For the second consecutive year, GATE Institute supports start-ups in the challenges of the dual-purpose NATO innovation accelerator DIANA. In 2024, they are five: Energy and Power, Data and Information Security, Sensing and Surveillance, Human Health and Performance and Critical Infrastructure and Logistics, challenges further enriched by three cross-cutting themes: Space, Resilience, and Sustainability.
Each company will receive seed funding of €100,000 and guidance, mentoring, and access to renowned testing centres such as the GATE Institute. The application deadline is August 9, 2024, at *protected email*.
Innovations in these areas strengthen defence and security and offer significant civilian applications, contributing to broader societal benefits such as improved energy efficiency, better health monitoring and more sustainable infrastructure.

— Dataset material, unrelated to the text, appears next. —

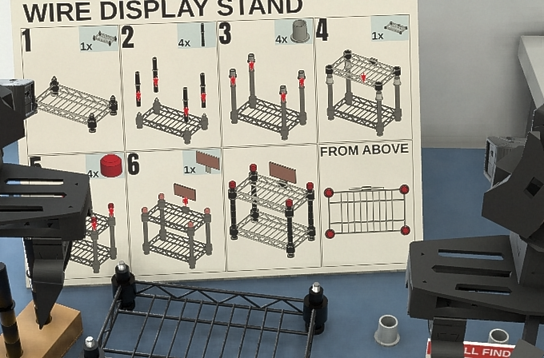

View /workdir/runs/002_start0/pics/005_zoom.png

As a NATO test centre, GATE Institute’s expertise covers all five new DIANA challenges and can help innovators.
“Dual-use technologies are a natural interface between the defence industry and emerging innovators and entrepreneurs. Often, startups develop technologies that can be applied relatively easily to security without their original design or investment even suggesting this. All companies need to realize the full potential of their developments, is to tap into a vibrant ecosystem of security and defence experts and investors. DIANA is such an ecosystem, and GATE is its entry point,” explains the coordinator of GATE’s participation in NATO’s Defense Innovation Accelerator (DIANA) Borislav Bankov.
The institute’s focus is on testing technologies related to the use of big data and artificial intelligence (AI).
“The Bulgarian companies that applied for the DIANA pilot program in 2023 demonstrated the extraordinary potential of our innovative industry. They proposed various ideas in all priority areas of DIANA, and the result was not long in coming: in terms of success in DIANA, Bulgaria ranked next to countries such as Germany,” summarizes Borislav Bankov.